Gazali'nin kelam, felsefe, Batınîlik ve tasavvuf hakkındaki çalışmalarının kendisini ulaştırdığı sonuç, onun zihin ve ruh dünyasında kelimenin tam anlamıyla bunalıma yol açtı. Bağdat Nizamiye Medresesi'nin 'şöhreti ve saygınlığı neredeyse uluların, emirlerin ve hilafet merkezinin ününü bile geride bırakan' bu büyük müderrisinin dışarıdan bakıldığında son derece başarılı ve mutlu görünen hayatı gerçekte gün geçtikçe için için büyüyen şüphelerle, fikri bunalımlarla altüst oluyordu.
Ahlaki bakımdan da kendini sorguluyor, öğretimdeki niyetinni tamamıyla Allah rızası olmadığını, makam ve şöhret arzusunun da bulunduğunu fark ediyordu. Gazali, bu yüzden defalarca Bağdat'tan ayrılmaya niyet ettiyse de nefsiyle 6 ay boyunca mücadele etmek zorunda kaldı. Bu hal onda hastalığa sebep oldu. Tedavide başarılı olamayan doktorlar hastalığın psikolojik olduğu kanaatine vardı.
NihAyet duası kabul edilerek gönlünün makam, mal, evlat ve dostlardan ayrılmaya rıza göstermesi üzerine Bağdat'la olan bütün ilişkilerini kesmeye karar verdi. Ailesine yetecek miktardan fazla olan bütün malını muhtaçlara dağıttı. 1095'te medresedeki görevini kardeşine devrederek Bağdat'tan ayrıldı.
Şam'a giden ve iki yıla yakın bir süre orada kalan Gazali, Emeviyye Camii'ne çekilerek nefsini terbiye etmek, ahlakını güzelleştirmek ve kalbini arındırmak için riyazet ve mücahede ile meşgul oldu. Bir süre Kudüs'te kaldı.
Ardından hac farîzasını yerine getirmek, Mekke ve Medine’nin bereketlerinden nasibini almak ve Resûlullah’ı ziyaret etmek düşüncesiyle Hicaz’a gitti. Daha sonra vatan hasreti ve çocuklarının daveti onu memleketine çekti.
Gazali'nin halvet dönemi yaklaşık on bir yıl sürdü. Kendisine 'saymakla bitirilemeyecek durumları' keşfetme imkanı veren bu dönem hakkında yeterince bilgi yoktur.
1106'da Nişabur'a dönen Gazali, Nizamiye Medresesi'nde tekrar örğtemi görevine başladı. İkinci hocalık dönemini, "O zaman mevki kazandıran ilmi öğretiyordum; şimdi ise mevki terk ettiren ilme çağırıyorum" sözleriyle açıkladı.
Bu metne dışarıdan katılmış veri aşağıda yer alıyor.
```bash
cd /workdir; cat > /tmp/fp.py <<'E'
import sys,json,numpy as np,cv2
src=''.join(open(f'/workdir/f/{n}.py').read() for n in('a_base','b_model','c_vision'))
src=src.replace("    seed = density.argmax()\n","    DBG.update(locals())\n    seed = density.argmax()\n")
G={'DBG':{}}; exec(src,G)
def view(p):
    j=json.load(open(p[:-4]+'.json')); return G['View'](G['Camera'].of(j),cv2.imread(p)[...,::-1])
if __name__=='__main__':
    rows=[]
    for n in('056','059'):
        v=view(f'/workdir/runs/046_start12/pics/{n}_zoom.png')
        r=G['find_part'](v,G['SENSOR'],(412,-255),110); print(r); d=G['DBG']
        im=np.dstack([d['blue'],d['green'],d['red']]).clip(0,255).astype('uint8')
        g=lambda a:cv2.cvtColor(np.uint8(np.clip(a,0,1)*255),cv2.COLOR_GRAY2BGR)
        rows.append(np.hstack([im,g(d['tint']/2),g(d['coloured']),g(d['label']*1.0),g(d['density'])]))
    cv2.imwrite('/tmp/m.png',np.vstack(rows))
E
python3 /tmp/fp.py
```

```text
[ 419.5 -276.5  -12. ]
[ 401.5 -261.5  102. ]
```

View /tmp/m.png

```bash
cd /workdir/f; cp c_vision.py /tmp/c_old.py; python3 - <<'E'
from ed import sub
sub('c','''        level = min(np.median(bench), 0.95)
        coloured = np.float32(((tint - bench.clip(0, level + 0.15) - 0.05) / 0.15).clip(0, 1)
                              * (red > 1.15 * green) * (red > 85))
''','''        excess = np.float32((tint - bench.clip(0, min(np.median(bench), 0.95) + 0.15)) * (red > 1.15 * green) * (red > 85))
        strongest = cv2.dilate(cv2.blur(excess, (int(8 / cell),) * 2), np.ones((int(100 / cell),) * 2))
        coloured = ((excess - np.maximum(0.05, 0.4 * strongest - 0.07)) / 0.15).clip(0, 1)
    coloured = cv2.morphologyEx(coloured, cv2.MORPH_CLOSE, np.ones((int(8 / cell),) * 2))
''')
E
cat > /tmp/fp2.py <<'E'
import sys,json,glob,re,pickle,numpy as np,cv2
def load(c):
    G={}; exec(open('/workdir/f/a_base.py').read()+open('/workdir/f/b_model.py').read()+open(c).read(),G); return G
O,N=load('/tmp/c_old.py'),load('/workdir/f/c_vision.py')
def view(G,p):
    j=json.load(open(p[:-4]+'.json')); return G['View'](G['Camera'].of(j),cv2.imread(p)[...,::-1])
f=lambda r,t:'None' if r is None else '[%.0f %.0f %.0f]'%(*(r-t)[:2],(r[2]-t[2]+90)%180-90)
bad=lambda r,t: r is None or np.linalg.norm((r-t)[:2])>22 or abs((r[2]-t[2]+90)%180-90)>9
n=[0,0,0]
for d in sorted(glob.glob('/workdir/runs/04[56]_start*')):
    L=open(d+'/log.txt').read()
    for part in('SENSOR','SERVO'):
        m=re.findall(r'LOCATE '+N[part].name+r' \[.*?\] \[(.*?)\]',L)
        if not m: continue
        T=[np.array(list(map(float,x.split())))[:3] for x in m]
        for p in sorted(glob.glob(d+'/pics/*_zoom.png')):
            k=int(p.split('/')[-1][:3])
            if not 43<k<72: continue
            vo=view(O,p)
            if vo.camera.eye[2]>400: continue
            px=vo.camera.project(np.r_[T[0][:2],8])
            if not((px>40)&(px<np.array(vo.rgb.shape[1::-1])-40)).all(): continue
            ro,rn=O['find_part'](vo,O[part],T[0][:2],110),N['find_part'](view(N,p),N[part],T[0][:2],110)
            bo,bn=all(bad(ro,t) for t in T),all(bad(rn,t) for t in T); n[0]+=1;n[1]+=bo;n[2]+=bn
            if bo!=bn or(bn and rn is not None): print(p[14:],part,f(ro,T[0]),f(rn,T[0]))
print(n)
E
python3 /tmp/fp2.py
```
Sağlık sorunları ve yeniden halvete çekilme isteği nedeniyle Gazali'nin ikinci hocalık dönemi 3 yıl sürdü. 1109'da Tus'a döndü. Evinin yanına fukaha için medrese, sufiyye için de hankah yaptıran Gazali ömrünün son demlerini ders okutmak, gönül ehlinin sohetlerine katılmak ve eser yazmakla geçirdi.
Gazali, 1111 yılında vefat etti. Tus'ta ünlü şair Firdevsi'nin mezarının yakınına defnedildi. Günümüzde burada bulunan yapı halk arasında Hârûniyye adıyla anılmakta ve bunun bahçesinde yer alan bir kabir Gazzâlî’nin mezarı olarak gösterilmektedir.